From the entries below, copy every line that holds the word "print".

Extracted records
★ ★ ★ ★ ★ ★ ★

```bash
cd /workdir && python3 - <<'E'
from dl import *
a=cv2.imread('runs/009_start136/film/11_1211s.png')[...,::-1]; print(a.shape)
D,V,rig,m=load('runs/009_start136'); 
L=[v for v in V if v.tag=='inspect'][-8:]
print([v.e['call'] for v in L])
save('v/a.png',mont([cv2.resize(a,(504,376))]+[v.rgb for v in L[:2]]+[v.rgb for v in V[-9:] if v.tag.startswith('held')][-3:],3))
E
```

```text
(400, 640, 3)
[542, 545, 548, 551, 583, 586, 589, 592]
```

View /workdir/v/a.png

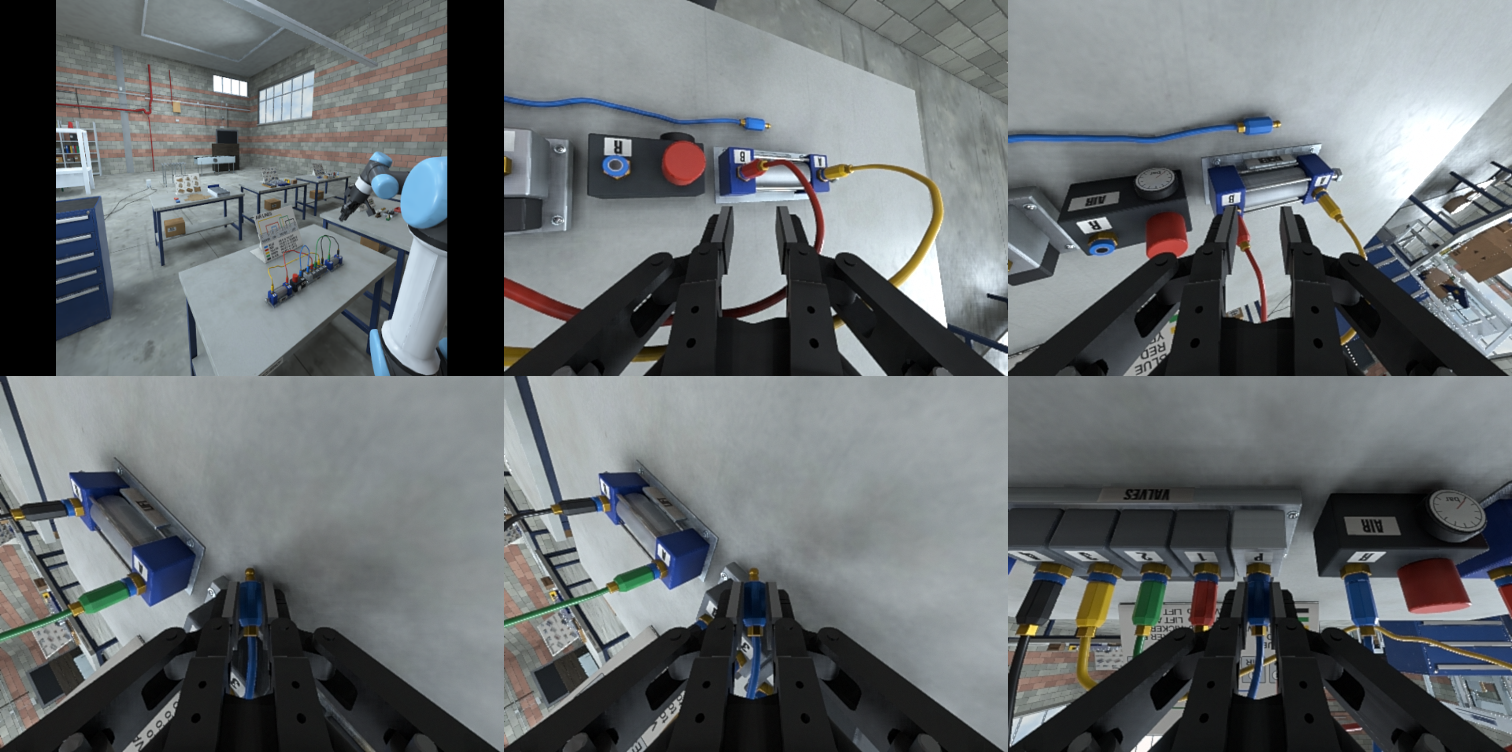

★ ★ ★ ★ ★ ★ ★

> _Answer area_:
a=cv2.imread('runs/009_start136/film/11_1211s.png')[...,::-1]; print(a.shape)
print([v.e['call'] for v in L])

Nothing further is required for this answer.